In his Essays Montaigne (who famously said: “When I play with my cat, how do I know that she is not playing with me rather than I with her?”) mentions Diomedon, a courageous Athenian soldier who was sentenced to death, despite a naval victory he gained over the Spartans (Lacedaemonians):

 

I am ready to conceive an implacable hatred against all popular domination, though I think it the most natural and equitable of all, so oft as I call to mind the inhuman injustice of the people of Athens, who, without remission, or once vouchsafing to hear what they had to say for themselves, put to death their brave captains newly returned triumphant from a naval victory they had obtained over the Lacedaemonians near the Arginusian Isles, the most bloody and obstinate engagement that ever the Greeks fought at sea; because (after the victory) they followed up the blow and pursued the advantages presented to them by the rule of war, rather than stay to gather up and bury their dead. And the execution is yet rendered more odious by the behaviour of Diomedon, who, being one of the condemned, and a man of most eminent virtue, political and military, after having heard the sentence, advancing to speak, no audience till then having been allowed, instead of laying before them his own cause, or the impiety of so cruel a sentence, only expressed a solicitude for his judges’ preservation, beseeching the gods to convert this sentence to their good, and praying that, for neglecting to fulfil the vows which he and his companions had made (with which he also acquainted them) in acknowledgment of so glorious a success, they might not draw down the indignation of the gods upon them; and so without more words went courageously to his death. (Book One, Chapter 3)

 

If a Spartan baby was judged to be unfit for its future duty as a soldier, it was most likely abandoned on a nearby hillside. Left alone, the child would either die of exposure or be rescued and adopted by strangers.

 

Marthe’s son Diomedon is a lame boy:

 

Диомедон, в серой блузе с резинкой на бёдрах, весь искривляясь с ритмическим выкрутом, довольно всё же проворно прошёл расстояние от них до матери. Левая нога была у него здоровая, румяная; правая же походила на ружьё в сложном своём снаряде: ствол, ремни. Круглые карие глаза и редкие брови были материнские, но нижняя часть лица, бульдожьи брыльца - это было, конечно, чужое.

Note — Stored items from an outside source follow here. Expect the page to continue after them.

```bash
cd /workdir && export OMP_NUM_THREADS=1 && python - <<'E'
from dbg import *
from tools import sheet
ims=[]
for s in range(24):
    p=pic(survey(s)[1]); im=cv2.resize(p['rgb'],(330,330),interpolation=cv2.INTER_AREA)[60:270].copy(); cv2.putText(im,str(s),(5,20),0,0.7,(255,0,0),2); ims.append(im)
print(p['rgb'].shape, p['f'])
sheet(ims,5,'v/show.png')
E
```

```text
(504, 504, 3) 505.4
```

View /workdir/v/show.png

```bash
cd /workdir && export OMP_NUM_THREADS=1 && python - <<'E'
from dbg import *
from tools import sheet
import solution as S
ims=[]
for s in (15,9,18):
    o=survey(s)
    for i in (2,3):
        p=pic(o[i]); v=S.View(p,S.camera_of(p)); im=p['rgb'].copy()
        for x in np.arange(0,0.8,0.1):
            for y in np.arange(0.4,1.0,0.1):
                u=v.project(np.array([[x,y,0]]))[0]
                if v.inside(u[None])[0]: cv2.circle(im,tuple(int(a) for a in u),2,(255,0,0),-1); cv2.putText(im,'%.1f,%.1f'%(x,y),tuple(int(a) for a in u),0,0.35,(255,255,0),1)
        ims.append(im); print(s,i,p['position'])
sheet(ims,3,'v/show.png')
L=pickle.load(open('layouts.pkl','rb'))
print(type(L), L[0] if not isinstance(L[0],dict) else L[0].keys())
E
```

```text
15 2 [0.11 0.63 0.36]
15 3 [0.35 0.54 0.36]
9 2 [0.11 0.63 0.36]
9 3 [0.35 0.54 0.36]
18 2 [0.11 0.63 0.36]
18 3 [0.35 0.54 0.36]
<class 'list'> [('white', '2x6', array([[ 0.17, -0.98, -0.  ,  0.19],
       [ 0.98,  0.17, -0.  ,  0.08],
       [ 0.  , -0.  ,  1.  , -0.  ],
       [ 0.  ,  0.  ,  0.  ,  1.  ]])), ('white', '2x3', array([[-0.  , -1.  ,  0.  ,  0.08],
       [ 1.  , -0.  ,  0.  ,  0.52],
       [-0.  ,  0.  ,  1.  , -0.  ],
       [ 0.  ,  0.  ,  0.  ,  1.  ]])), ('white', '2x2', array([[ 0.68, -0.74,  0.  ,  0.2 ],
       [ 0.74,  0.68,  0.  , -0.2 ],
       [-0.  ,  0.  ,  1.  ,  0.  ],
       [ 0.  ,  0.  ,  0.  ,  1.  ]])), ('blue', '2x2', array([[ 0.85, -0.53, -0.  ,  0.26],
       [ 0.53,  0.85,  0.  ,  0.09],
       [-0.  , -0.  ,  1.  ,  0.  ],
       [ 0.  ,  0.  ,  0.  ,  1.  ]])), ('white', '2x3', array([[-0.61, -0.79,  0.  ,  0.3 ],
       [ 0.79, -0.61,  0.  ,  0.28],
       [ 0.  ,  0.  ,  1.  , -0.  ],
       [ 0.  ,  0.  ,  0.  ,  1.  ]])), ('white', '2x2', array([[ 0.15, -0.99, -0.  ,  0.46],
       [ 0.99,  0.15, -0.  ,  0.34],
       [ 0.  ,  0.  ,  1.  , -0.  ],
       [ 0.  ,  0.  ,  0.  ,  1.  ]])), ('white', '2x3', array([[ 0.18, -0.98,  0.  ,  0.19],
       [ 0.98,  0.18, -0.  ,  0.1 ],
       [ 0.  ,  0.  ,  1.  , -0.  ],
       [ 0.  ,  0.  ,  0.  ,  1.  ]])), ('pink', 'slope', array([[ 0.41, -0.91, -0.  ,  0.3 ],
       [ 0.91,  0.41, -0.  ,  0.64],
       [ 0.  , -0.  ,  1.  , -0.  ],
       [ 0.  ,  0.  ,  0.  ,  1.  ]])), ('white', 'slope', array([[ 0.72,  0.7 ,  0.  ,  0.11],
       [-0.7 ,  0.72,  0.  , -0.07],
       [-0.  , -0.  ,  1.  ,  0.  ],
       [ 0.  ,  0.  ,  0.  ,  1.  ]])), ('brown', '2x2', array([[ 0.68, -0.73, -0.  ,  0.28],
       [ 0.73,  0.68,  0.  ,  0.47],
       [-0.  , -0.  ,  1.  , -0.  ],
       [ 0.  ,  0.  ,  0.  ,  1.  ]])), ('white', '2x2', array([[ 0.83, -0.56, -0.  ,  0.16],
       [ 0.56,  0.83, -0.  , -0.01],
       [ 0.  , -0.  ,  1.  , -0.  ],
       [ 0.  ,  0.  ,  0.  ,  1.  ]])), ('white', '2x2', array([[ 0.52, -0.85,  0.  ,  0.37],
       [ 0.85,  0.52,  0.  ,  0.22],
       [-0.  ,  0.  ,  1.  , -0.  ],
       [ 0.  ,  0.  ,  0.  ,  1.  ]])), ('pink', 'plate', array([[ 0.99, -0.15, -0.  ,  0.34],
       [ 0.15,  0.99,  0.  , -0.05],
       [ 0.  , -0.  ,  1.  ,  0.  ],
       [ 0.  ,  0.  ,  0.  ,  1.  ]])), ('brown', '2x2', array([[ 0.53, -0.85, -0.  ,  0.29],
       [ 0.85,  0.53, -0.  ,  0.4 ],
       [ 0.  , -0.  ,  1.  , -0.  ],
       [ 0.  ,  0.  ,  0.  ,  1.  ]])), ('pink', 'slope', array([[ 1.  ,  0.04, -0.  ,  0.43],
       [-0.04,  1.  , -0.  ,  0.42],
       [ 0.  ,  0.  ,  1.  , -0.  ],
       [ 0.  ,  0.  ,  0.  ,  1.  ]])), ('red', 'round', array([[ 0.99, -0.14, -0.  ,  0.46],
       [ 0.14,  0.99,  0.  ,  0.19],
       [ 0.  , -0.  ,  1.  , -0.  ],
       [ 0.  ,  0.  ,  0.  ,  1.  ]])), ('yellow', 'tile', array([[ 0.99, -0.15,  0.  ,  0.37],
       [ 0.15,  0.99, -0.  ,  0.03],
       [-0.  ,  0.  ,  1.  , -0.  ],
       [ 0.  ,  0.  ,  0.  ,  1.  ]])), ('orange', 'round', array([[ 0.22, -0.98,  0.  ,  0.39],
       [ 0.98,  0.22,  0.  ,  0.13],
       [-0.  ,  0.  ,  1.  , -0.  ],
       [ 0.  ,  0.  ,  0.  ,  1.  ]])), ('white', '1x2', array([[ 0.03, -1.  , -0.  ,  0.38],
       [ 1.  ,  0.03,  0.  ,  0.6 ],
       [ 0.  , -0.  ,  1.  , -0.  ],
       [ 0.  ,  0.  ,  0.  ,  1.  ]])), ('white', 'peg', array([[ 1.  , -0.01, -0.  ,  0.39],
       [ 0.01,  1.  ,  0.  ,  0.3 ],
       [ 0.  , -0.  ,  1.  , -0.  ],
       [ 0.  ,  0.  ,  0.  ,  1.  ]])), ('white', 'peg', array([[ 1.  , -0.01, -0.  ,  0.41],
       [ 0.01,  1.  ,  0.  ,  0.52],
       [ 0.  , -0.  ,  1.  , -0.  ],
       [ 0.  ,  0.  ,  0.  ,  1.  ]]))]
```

- Садись сюда, - сказала вполголоса Марфинька и быстрым хлопком задержала стекавшее с кушетки ручное зеркало.

 

Diomedon, in a grey blouse with an elastic at the hips, twisting his whole body in a rhythmic distortion, nevertheless quite rapidly covered the distance between them and his mother. His left leg was healthy and rosy; the right one resembled a rifle in its complicated harness: barrel, straps, sling. His round hazel eyes and sparse eyebrows were his mother’s, but the lower half of his face, with its bulldog jowls — this, of course, was someone else’s. ‘Sit here,’ whispered Marthe and, with a quick slap, arrested the hand mirror which was trickling off the couch. (Chapter IX)

 

Mali é trano t'amesti is an anagram of smert' mila; eto taina (death is sweet; it's a secret). How do we know that Сincinnatus is not playing a cat-and-mouse game with Death rather than she with him?